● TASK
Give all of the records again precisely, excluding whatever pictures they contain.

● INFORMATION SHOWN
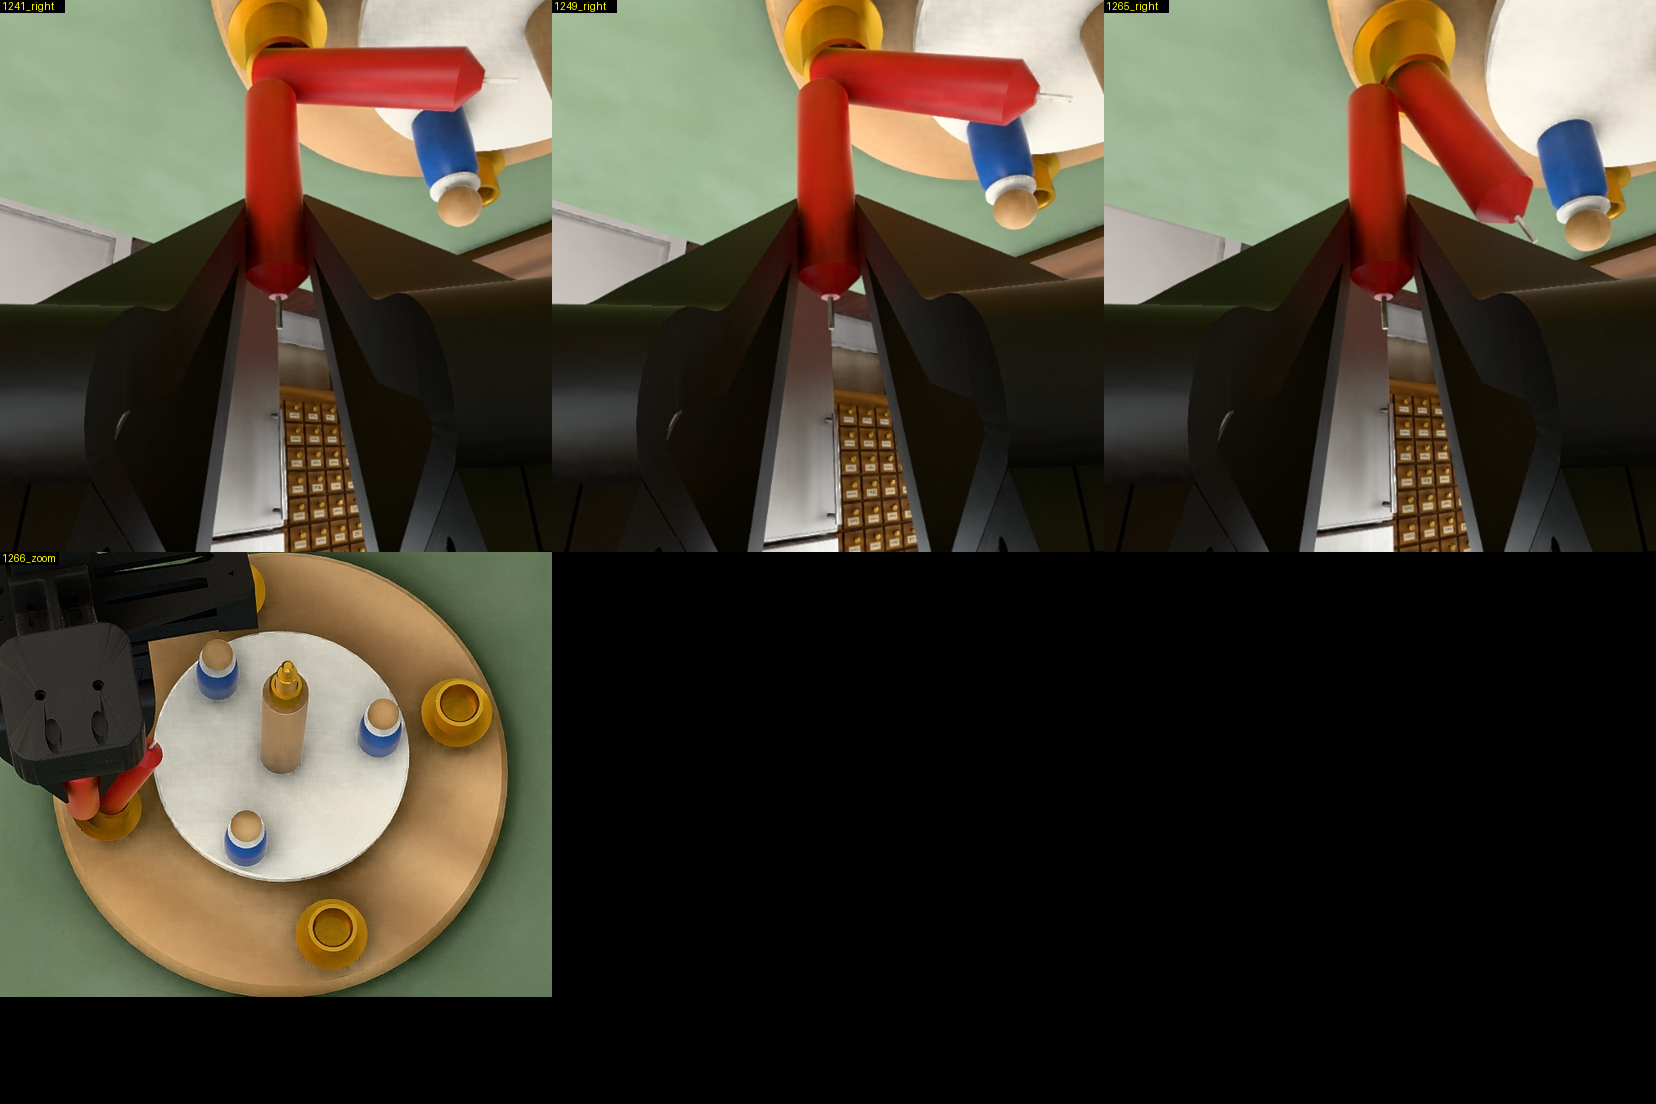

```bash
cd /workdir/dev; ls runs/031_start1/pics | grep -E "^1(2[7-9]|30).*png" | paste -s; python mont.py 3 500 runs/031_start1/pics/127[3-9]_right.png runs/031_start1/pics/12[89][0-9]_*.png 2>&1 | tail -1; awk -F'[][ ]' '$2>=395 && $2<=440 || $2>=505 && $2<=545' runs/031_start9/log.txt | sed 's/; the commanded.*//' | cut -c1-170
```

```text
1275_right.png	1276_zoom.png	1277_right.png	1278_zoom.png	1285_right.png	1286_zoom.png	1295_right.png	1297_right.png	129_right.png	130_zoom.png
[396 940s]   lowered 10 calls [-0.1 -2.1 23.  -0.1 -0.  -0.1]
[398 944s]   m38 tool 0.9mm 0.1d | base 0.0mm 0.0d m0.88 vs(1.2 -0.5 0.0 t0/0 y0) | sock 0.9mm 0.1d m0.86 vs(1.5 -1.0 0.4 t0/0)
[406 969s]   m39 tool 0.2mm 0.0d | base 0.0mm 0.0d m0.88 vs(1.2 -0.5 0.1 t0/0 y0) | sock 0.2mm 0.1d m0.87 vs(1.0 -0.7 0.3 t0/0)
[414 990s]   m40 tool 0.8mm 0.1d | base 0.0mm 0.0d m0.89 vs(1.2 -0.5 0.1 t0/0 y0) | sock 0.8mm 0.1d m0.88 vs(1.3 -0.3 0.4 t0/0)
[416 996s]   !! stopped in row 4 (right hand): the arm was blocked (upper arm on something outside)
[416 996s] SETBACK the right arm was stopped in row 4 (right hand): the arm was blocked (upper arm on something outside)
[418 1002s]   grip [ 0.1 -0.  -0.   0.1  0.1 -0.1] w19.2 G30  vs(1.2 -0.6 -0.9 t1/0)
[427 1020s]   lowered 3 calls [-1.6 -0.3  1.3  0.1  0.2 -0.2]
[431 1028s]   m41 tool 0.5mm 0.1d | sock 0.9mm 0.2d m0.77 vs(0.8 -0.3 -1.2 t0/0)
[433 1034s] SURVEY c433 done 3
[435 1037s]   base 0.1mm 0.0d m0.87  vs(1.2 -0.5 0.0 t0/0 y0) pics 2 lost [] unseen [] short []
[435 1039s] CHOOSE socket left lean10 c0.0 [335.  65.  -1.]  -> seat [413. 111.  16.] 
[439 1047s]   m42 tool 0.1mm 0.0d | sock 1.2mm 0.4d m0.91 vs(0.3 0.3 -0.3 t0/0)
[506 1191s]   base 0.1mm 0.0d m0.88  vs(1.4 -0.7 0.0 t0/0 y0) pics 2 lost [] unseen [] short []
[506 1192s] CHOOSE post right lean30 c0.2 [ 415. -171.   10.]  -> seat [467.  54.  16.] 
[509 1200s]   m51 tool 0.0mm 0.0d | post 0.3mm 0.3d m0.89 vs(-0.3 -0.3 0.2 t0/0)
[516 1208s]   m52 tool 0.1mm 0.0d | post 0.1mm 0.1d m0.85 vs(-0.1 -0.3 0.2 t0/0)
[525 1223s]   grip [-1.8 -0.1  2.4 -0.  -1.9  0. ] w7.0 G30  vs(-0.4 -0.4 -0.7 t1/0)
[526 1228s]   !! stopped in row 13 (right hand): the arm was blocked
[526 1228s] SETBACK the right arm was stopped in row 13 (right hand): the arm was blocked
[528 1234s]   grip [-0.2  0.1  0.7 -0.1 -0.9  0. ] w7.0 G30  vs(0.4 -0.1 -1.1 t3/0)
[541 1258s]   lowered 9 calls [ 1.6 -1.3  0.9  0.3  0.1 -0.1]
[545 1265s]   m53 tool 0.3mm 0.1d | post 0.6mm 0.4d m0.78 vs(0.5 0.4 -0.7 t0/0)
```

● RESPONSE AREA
```bash
cd /workdir/dev; ls runs/031_start1/pics | grep -E "^1(2[7-9]|30).*png" | paste -s; python mont.py 3 500 runs/031_start1/pics/127[3-9]_right.png runs/031_start1/pics/12[89][0-9]_*.png 2>&1 | tail -1; awk -F'[][ ]' '$2>=395 && $2<=440 || $2>=505 && $2<=545' runs/031_start9/log.txt | sed 's/; the commanded.*//' | cut -c1-170
```

```text
1275_right.png	1276_zoom.png	1277_right.png	1278_zoom.png	1285_right.png	1286_zoom.png	1295_right.png	1297_right.png	129_right.png	130_zoom.png
[396 940s]   lowered 10 calls [-0.1 -2.1 23.  -0.1 -0.  -0.1]
[398 944s]   m38 tool 0.9mm 0.1d | base 0.0mm 0.0d m0.88 vs(1.2 -0.5 0.0 t0/0 y0) | sock 0.9mm 0.1d m0.86 vs(1.5 -1.0 0.4 t0/0)
[406 969s]   m39 tool 0.2mm 0.0d | base 0.0mm 0.0d m0.88 vs(1.2 -0.5 0.1 t0/0 y0) | sock 0.2mm 0.1d m0.87 vs(1.0 -0.7 0.3 t0/0)
[414 990s]   m40 tool 0.8mm 0.1d | base 0.0mm 0.0d m0.89 vs(1.2 -0.5 0.1 t0/0 y0) | sock 0.8mm 0.1d m0.88 vs(1.3 -0.3 0.4 t0/0)
[416 996s]   !! stopped in row 4 (right hand): the arm was blocked (upper arm on something outside)
[416 996s] SETBACK the right arm was stopped in row 4 (right hand): the arm was blocked (upper arm on something outside)
[418 1002s]   grip [ 0.1 -0.  -0.   0.1  0.1 -0.1] w19.2 G30  vs(1.2 -0.6 -0.9 t1/0)
[427 1020s]   lowered 3 calls [-1.6 -0.3  1.3  0.1  0.2 -0.2]
[431 1028s]   m41 tool 0.5mm 0.1d | sock 0.9mm 0.2d m0.77 vs(0.8 -0.3 -1.2 t0/0)
[433 1034s] SURVEY c433 done 3
[435 1037s]   base 0.1mm 0.0d m0.87  vs(1.2 -0.5 0.0 t0/0 y0) pics 2 lost [] unseen [] short []
[435 1039s] CHOOSE socket left lean10 c0.0 [335.  65.  -1.]  -> seat [413. 111.  16.] 
[439 1047s]   m42 tool 0.1mm 0.0d | sock 1.2mm 0.4d m0.91 vs(0.3 0.3 -0.3 t0/0)
[506 1191s]   base 0.1mm 0.0d m0.88  vs(1.4 -0.7 0.0 t0/0 y0) pics 2 lost [] unseen [] short []
[506 1192s] CHOOSE post right lean30 c0.2 [ 415. -171.   10.]  -> seat [467.  54.  16.] 
[509 1200s]   m51 tool 0.0mm 0.0d | post 0.3mm 0.3d m0.89 vs(-0.3 -0.3 0.2 t0/0)
[516 1208s]   m52 tool 0.1mm 0.0d | post 0.1mm 0.1d m0.85 vs(-0.1 -0.3 0.2 t0/0)
[525 1223s]   grip [-1.8 -0.1  2.4 -0.  -1.9  0. ] w7.0 G30  vs(-0.4 -0.4 -0.7 t1/0)
[526 1228s]   !! stopped in row 13 (right hand): the arm was blocked
[526 1228s] SETBACK the right arm was stopped in row 13 (right hand): the arm was blocked
[528 1234s]   grip [-0.2  0.1  0.7 -0.1 -0.9  0. ] w7.0 G30  vs(0.4 -0.1 -1.1 t3/0)
[541 1258s]   lowered 9 calls [ 1.6 -1.3  0.9  0.3  0.1 -0.1]
[545 1265s]   m53 tool 0.3mm 0.1d | post 0.6mm 0.4d m0.78 vs(0.5 0.4 -0.7 t0/0)
```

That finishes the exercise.